Por outro lado, o Conselho da FIFA, composto por 37 membros, entre presidente, secretária/o-geral, vice-presidentes e membros escolhidas/os pelas seis confederações continentais, tem apresentado dificuldades em aumentar o número de mulheres eleitas para além da cota mínima exigida no regulamento. 

A equidade também está distante dos campeonatos gerenciados pela própria organização. As premiações oferecidas às seleções participantes dos mundiais revelam um abismo entre as modalidades. Nas últimas edições das copas do mundo, Rússia 2018 e França 2019, os valores pagos foram, respectivamente, U$ 400 milhões para as 32 seleções representantes do Futebol Masculino e U$ 30 milhões para 24 participantes do Futebol Feminino. A diferença abissal do montante oferecido às campeãs foi de U$ 34 milhões.

Em ano de Copa do Mundo de Futebol Masculino, a FIFA mais uma vez perdeu a chance de usar de sua projeção como órgão máximo do futebol mundial para a defesa de mulheres. Em junho de 2021, Paola Schietekat Sedas foi estuprada no apartamento em que residia no Catar. A economista mexicana, que trabalhava na organização do megaevento, passou de vítima a ré em poucos meses. Por ser mulçumana, foi enquadrada na Lei Islâmica e condenada pela justiça desse país a cem chibatas e sete anos de prisão. O agressor argumentou que mantinha relações sexuais com Paola, o que serviu para que o estupro fosse considerado um “caso extraconjugal”, portanto, sujeito à penalidade. A justiça desconsiderou como provas as imagens das câmeras de segurança do local e as marcas da agressão deixadas no corpo da vítima. A federação não emitiu nenhuma nota de repúdio sobre o caso. Enquanto isso, muitas mulheres declararam não se sentir seguras para acompanhar os jogos nos estádios durante a copa – para as mulheres trans, os riscos são absurdamente maiores.

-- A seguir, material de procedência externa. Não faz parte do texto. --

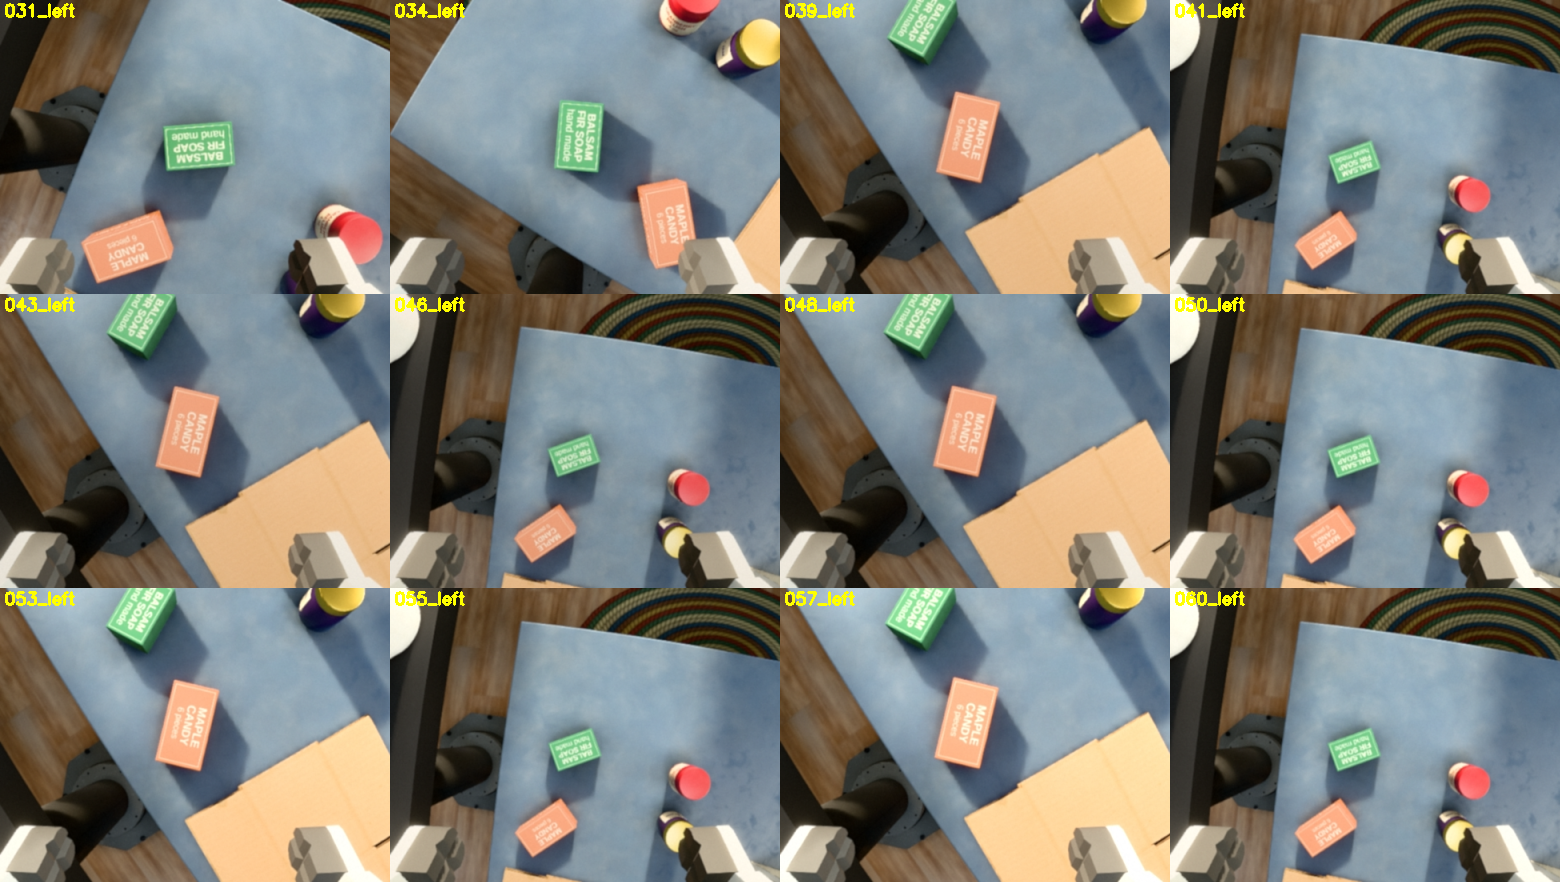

Isso nos mostra que o presente contradiz o que Joseph Blatter, ex-presidente da instituição, projetou sobre o futebol ainda em 1995, quando declarou: “o futuro do futebol é feminino”. O futuro revelou não somente o telhado de vidro existente no Conselho da FIFA, mas também a conivência da instituição frente aos abusos cometidos às mulheres no país que sediará um dos maiores eventos esportivos do mundo este ano. Espero apenas que não demore mais trinta, setenta, cem anos para atingirmos a tão esperada equidade de gênero presente no regulamento da FIFA.